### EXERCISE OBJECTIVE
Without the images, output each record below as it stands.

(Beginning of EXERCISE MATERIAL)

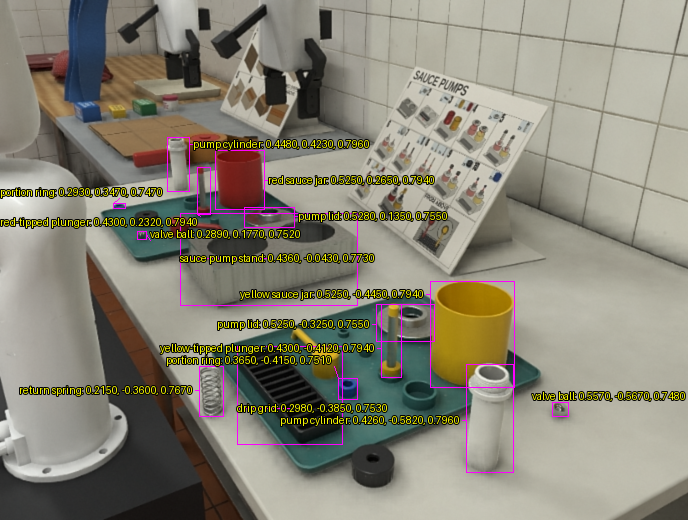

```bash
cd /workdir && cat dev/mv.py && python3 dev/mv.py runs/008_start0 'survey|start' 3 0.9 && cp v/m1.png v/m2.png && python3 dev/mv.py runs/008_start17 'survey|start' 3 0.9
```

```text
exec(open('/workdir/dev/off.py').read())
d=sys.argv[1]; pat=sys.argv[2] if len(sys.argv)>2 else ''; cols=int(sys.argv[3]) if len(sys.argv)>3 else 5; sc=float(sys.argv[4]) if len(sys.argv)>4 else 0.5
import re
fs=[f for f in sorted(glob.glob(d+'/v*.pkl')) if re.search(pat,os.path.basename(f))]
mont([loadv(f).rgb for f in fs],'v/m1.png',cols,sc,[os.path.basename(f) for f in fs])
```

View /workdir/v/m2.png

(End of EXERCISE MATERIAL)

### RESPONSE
```bash
cd /workdir && cat dev/mv.py && python3 dev/mv.py runs/008_start0 'survey|start' 3 0.9 && cp v/m1.png v/m2.png && python3 dev/mv.py runs/008_start17 'survey|start' 3 0.9
```

```text
exec(open('/workdir/dev/off.py').read())
d=sys.argv[1]; pat=sys.argv[2] if len(sys.argv)>2 else ''; cols=int(sys.argv[3]) if len(sys.argv)>3 else 5; sc=float(sys.argv[4]) if len(sys.argv)>4 else 0.5
import re
fs=[f for f in sorted(glob.glob(d+'/v*.pkl')) if re.search(pat,os.path.basename(f))]
mont([loadv(f).rgb for f in fs],'v/m1.png',cols,sc,[os.path.basename(f) for f in fs])
```

View /workdir/v/m2.png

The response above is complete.